O anúncio inesperado de uma fusão entre Nissan e Honda permite-nos afastar as últimas pretensões sobre a aliança formada em 1999 com a Renault. O desvio de que o CEO do grupo, Carlos Ghosn, foi acusado em 2018, a vontade da Nissan de assumir o controlo do seu destino e os erros da nova gestão da Renault abalaram as relações entre os dois grupos. O anúncio de um reequilíbrio de capital em fevereiro de 2023 “para levar sua parceria para o próximo nível” não tinha enganado ninguém. O esboço de alguns microprojetos conjuntos foi uma tentativa de salvar a face, mas todos entenderam que os dois grupos queriam principalmente avançar para outra coisa.

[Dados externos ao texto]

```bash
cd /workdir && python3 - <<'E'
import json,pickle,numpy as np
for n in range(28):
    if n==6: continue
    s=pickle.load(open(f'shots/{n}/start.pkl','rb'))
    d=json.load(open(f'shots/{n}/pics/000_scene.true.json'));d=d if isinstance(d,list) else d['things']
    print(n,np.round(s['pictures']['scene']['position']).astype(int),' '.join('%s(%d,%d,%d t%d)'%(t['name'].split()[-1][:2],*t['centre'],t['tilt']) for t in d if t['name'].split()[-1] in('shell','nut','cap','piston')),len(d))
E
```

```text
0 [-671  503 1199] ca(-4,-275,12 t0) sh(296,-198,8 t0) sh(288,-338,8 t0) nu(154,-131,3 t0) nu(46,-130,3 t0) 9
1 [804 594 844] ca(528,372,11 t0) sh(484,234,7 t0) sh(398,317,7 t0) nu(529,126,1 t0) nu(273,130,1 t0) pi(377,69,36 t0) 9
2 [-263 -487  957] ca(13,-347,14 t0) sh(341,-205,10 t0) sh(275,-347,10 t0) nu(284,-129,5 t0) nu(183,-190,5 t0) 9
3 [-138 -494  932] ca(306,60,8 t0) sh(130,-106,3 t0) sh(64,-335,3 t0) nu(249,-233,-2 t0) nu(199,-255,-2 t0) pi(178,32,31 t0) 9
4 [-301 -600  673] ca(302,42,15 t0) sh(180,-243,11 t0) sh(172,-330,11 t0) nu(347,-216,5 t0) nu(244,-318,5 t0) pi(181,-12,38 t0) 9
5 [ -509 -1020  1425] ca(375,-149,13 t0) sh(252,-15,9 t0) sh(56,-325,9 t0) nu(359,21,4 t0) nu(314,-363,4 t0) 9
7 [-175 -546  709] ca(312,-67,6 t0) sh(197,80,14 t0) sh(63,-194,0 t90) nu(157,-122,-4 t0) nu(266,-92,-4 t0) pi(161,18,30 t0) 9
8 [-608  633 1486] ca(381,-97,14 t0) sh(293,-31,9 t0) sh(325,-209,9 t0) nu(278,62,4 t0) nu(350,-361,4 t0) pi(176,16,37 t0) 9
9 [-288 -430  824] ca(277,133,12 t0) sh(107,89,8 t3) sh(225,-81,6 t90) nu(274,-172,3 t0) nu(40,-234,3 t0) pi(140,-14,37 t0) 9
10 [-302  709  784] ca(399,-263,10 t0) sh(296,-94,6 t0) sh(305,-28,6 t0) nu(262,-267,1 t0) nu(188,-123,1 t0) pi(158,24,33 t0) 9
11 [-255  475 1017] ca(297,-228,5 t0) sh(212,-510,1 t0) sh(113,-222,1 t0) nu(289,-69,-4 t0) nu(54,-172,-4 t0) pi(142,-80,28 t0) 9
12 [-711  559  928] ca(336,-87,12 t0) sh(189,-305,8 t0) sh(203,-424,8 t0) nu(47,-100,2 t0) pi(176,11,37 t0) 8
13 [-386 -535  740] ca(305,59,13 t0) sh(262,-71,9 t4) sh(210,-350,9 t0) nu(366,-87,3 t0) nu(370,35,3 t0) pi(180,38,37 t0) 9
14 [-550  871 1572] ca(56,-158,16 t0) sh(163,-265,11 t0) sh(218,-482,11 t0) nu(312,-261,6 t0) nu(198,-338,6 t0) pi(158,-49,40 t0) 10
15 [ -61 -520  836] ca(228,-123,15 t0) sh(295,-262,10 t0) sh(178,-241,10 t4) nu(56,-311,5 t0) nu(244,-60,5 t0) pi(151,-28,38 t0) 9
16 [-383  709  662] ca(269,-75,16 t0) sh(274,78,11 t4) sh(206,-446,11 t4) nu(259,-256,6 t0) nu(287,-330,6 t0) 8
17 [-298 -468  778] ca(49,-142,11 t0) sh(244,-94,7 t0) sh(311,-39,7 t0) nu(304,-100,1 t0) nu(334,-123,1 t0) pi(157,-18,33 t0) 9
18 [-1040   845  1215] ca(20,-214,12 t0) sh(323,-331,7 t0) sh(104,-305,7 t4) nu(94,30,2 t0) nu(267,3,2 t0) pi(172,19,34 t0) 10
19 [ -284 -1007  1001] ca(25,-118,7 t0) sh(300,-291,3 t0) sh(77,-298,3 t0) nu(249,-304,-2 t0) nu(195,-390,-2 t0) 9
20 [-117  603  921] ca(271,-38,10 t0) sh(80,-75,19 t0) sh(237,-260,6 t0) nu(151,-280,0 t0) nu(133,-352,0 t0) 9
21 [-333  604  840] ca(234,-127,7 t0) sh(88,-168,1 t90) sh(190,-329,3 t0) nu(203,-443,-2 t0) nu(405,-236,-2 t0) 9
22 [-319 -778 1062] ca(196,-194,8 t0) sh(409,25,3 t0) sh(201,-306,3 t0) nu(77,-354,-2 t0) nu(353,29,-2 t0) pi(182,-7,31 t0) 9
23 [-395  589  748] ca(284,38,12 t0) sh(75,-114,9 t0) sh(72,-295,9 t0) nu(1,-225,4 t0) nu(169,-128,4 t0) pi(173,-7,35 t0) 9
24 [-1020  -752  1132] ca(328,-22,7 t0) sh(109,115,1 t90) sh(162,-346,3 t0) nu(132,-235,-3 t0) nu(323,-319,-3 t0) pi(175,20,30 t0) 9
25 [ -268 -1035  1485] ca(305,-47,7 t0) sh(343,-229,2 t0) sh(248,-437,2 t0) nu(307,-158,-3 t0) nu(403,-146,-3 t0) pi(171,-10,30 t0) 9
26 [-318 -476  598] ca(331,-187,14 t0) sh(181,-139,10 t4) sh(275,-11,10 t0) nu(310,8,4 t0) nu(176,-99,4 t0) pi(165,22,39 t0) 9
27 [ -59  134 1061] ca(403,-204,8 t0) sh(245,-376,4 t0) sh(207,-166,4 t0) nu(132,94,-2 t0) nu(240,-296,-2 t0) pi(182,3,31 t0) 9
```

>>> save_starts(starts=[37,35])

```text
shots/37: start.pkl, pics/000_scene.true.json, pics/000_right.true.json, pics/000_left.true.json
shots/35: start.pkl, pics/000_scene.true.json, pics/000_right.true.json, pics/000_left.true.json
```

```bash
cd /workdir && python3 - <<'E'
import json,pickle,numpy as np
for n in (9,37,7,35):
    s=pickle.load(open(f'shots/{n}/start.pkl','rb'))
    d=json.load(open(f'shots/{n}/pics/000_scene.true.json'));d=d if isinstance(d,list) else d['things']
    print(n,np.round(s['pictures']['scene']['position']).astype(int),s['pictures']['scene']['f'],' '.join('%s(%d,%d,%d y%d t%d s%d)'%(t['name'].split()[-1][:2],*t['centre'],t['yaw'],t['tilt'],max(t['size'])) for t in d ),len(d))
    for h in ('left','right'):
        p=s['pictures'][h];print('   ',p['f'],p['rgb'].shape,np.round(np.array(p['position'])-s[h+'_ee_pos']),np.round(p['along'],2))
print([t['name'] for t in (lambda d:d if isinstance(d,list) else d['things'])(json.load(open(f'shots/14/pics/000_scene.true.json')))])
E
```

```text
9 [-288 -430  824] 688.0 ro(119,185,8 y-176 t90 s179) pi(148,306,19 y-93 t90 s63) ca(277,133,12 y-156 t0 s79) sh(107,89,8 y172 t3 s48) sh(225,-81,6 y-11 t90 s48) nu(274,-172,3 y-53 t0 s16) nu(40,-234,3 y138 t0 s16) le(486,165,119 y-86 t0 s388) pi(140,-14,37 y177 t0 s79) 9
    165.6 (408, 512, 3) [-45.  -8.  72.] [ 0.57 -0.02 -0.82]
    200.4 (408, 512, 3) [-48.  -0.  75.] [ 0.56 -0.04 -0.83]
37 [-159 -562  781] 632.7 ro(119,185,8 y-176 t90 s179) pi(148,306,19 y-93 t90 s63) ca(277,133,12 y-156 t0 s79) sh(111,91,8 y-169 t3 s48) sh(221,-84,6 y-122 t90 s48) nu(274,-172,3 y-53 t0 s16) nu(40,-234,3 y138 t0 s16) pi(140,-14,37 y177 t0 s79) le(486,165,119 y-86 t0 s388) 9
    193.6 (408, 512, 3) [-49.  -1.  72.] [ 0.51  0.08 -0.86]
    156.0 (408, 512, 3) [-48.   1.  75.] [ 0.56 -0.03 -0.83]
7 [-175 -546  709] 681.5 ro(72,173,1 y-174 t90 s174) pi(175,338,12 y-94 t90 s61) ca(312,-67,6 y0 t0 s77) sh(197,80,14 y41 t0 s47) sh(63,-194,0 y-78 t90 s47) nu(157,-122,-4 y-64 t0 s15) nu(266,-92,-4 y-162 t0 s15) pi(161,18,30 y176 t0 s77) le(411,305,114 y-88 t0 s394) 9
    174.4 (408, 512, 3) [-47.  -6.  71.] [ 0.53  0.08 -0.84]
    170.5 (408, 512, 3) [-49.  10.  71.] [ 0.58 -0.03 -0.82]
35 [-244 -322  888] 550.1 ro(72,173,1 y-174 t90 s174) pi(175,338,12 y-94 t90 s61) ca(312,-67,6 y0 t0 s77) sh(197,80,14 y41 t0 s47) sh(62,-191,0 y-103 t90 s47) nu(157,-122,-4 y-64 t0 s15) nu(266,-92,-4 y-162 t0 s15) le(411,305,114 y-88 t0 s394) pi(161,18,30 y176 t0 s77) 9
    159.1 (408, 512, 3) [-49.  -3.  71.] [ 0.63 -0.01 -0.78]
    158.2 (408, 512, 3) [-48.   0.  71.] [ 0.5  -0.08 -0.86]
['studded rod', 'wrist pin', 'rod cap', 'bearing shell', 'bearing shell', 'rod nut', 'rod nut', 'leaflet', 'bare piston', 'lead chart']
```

Durante muito tempo, a Nissan já não tolerava o controlo exercido pela Renault, que já não tinha realmente os meios para fazer esta aliança funcionar. Guiados por impulsos nacionalistas, os japoneses procuraram a todo custo reduzir a participação francesa na sua capital, a fim de recuperar a sua independência.

Dívida enorme

Mal este processo começou, a Nissan vê-se agora forçada a atirar-se nos braços da Honda. Porque desde o caso Ghosn a situação só piorou. A dívida é enorme. A sobrecapacidade industrial é gritante. A rentabilidade entrou em colapso. Financeiramente frágil e sem uma estratégia clara, vinte e cinco anos após o seu resgate graças à Renault, a Nissan está de volta à estaca zero.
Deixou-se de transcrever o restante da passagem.